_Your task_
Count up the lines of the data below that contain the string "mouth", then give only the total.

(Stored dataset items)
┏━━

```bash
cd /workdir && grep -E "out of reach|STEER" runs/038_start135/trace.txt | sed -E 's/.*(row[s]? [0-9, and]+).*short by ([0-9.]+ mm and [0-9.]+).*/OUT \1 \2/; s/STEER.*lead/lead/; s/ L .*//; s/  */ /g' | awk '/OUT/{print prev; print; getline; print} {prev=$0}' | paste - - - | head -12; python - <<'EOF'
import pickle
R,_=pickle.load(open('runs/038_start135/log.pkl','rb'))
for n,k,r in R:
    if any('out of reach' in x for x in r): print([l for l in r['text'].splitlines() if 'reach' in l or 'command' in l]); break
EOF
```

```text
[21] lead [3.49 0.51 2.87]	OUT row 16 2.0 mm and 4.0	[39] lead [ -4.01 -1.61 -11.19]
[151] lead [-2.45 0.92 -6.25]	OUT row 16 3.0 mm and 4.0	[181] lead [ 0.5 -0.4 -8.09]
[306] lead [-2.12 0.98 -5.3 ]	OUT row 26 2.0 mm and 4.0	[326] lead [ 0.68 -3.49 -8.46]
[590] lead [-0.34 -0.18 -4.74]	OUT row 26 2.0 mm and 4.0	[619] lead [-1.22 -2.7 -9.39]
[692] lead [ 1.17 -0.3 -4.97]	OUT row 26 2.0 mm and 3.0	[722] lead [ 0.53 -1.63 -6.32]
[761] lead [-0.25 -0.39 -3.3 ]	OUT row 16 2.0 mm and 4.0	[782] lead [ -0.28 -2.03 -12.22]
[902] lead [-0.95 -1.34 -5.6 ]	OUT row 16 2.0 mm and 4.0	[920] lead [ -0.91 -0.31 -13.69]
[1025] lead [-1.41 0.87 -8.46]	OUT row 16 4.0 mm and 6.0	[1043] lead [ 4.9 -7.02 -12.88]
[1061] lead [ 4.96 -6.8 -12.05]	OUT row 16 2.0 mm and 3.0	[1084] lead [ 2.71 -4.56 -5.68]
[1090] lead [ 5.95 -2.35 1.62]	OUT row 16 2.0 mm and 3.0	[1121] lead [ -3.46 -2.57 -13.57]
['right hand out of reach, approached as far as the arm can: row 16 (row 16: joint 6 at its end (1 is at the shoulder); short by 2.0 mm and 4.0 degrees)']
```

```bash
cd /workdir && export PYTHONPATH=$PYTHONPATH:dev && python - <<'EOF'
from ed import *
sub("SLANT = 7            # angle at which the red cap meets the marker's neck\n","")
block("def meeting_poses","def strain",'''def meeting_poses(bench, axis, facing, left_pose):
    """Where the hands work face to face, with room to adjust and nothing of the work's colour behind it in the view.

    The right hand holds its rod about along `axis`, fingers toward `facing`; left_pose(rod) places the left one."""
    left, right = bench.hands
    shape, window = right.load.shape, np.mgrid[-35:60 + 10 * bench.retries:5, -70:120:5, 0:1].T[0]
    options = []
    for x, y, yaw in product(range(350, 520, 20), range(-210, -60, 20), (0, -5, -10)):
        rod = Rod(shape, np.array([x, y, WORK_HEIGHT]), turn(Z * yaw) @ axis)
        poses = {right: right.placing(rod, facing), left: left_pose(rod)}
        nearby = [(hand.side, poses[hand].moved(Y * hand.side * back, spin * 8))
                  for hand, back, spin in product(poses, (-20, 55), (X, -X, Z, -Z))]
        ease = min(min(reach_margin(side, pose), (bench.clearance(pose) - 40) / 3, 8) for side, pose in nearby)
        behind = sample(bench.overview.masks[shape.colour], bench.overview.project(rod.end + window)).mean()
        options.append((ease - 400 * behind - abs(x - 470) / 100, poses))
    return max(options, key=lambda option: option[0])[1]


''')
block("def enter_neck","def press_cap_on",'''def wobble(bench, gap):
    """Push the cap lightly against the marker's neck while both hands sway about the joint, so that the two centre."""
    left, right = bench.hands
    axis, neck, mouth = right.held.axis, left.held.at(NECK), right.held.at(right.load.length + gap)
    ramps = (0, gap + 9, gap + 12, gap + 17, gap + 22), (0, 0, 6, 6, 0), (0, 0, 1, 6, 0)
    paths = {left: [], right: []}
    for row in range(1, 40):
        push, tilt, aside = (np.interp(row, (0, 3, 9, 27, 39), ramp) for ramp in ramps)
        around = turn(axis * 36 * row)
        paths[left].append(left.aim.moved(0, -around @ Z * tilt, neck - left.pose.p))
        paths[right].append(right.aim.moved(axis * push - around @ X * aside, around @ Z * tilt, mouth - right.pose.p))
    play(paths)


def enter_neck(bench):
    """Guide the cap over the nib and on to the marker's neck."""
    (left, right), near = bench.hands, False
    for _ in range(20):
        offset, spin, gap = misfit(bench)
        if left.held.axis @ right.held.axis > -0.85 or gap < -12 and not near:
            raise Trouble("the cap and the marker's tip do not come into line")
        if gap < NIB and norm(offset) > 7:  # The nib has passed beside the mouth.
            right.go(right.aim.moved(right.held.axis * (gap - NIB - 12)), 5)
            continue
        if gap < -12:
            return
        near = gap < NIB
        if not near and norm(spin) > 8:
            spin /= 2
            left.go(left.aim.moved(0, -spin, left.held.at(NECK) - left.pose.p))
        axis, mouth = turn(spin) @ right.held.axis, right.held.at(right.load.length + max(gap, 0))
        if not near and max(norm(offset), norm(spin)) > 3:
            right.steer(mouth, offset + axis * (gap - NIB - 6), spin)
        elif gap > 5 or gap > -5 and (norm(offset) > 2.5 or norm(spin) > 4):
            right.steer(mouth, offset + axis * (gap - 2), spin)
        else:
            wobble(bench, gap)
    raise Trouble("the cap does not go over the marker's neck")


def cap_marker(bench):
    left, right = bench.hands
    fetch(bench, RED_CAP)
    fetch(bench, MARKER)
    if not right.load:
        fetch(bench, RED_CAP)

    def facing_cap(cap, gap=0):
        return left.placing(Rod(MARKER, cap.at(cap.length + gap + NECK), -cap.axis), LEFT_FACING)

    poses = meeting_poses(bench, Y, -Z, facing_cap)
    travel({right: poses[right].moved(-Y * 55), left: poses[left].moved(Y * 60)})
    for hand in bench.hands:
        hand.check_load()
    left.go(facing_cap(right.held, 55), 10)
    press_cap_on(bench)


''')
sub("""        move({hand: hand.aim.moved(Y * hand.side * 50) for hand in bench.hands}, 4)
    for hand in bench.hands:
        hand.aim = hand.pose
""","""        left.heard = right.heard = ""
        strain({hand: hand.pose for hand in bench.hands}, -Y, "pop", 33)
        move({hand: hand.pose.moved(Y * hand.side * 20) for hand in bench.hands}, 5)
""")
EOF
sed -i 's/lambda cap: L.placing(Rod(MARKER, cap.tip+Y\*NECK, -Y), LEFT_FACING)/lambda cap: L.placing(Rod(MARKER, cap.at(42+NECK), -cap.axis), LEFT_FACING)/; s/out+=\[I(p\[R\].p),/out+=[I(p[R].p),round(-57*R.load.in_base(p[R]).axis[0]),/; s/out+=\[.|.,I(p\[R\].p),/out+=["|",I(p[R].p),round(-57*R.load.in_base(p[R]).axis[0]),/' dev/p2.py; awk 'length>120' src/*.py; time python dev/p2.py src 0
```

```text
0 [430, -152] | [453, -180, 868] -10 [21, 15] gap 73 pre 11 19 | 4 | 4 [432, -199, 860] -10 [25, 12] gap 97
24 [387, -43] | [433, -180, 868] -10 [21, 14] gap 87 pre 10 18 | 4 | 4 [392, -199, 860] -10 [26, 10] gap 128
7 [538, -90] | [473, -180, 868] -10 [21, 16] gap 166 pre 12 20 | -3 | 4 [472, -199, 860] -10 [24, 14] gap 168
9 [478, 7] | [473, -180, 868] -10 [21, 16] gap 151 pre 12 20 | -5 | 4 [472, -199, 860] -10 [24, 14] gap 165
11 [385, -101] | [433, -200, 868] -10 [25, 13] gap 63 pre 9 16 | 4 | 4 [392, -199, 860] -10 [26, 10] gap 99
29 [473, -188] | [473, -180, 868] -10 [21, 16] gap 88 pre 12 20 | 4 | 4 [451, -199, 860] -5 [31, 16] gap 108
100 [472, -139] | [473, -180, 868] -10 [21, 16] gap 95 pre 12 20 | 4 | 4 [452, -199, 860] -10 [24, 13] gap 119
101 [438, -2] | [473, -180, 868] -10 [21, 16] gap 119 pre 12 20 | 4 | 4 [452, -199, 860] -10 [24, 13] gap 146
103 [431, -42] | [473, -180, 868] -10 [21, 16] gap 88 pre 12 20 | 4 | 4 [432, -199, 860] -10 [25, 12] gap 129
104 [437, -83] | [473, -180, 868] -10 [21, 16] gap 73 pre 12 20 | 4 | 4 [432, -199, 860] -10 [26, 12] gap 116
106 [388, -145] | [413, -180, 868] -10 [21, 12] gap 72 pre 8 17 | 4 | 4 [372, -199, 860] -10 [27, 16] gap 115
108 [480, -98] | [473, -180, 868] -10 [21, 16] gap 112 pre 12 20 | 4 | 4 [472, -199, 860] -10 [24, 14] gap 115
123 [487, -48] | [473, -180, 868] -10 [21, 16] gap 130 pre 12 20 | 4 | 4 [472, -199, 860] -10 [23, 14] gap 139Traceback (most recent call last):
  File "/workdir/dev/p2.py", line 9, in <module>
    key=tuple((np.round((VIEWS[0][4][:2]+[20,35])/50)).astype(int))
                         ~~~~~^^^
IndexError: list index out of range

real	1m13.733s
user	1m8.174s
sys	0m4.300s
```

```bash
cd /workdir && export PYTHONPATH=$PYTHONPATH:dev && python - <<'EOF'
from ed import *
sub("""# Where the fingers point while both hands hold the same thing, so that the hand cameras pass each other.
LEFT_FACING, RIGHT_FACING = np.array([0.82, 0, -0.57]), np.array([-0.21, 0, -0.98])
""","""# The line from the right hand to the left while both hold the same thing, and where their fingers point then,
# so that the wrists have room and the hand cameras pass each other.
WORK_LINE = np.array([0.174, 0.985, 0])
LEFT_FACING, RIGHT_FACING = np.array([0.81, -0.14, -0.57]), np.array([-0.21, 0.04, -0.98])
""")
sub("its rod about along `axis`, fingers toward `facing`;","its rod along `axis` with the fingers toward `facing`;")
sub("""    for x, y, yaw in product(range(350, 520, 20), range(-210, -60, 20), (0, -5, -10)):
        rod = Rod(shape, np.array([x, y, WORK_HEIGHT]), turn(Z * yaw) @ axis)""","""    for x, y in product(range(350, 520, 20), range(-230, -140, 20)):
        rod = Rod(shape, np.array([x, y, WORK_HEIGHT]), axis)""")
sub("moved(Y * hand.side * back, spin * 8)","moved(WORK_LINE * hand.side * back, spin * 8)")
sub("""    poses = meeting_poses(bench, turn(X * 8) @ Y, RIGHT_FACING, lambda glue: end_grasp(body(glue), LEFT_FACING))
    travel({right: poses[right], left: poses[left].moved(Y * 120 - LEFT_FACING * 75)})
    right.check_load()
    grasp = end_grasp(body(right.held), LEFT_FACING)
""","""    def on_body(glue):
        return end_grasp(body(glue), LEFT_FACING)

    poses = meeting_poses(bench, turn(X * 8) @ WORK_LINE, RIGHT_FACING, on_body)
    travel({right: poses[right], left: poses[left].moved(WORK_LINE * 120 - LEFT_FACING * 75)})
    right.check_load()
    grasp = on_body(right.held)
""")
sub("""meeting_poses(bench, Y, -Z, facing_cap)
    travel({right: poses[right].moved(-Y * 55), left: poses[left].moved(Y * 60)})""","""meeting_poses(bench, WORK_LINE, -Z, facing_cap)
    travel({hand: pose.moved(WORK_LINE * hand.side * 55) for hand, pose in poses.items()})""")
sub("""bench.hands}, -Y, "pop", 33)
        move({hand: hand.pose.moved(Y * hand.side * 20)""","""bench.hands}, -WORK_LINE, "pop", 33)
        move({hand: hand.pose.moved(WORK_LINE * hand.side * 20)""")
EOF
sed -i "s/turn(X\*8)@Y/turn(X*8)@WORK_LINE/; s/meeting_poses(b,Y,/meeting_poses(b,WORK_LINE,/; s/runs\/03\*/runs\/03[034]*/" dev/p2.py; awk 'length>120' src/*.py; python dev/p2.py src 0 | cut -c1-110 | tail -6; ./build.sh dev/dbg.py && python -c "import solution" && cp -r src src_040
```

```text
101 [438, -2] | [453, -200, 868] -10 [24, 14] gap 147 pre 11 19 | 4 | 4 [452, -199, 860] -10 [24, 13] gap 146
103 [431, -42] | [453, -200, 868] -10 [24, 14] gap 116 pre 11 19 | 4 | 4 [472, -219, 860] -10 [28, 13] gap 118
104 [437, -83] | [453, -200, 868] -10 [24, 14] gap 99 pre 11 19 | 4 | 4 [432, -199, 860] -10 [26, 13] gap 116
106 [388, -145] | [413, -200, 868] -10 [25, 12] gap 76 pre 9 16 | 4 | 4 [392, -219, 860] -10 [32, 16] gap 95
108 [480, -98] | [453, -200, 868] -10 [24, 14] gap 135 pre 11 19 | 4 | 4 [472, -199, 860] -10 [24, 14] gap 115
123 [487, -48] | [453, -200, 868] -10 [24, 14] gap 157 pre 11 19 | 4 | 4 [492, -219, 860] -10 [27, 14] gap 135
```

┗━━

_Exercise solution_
6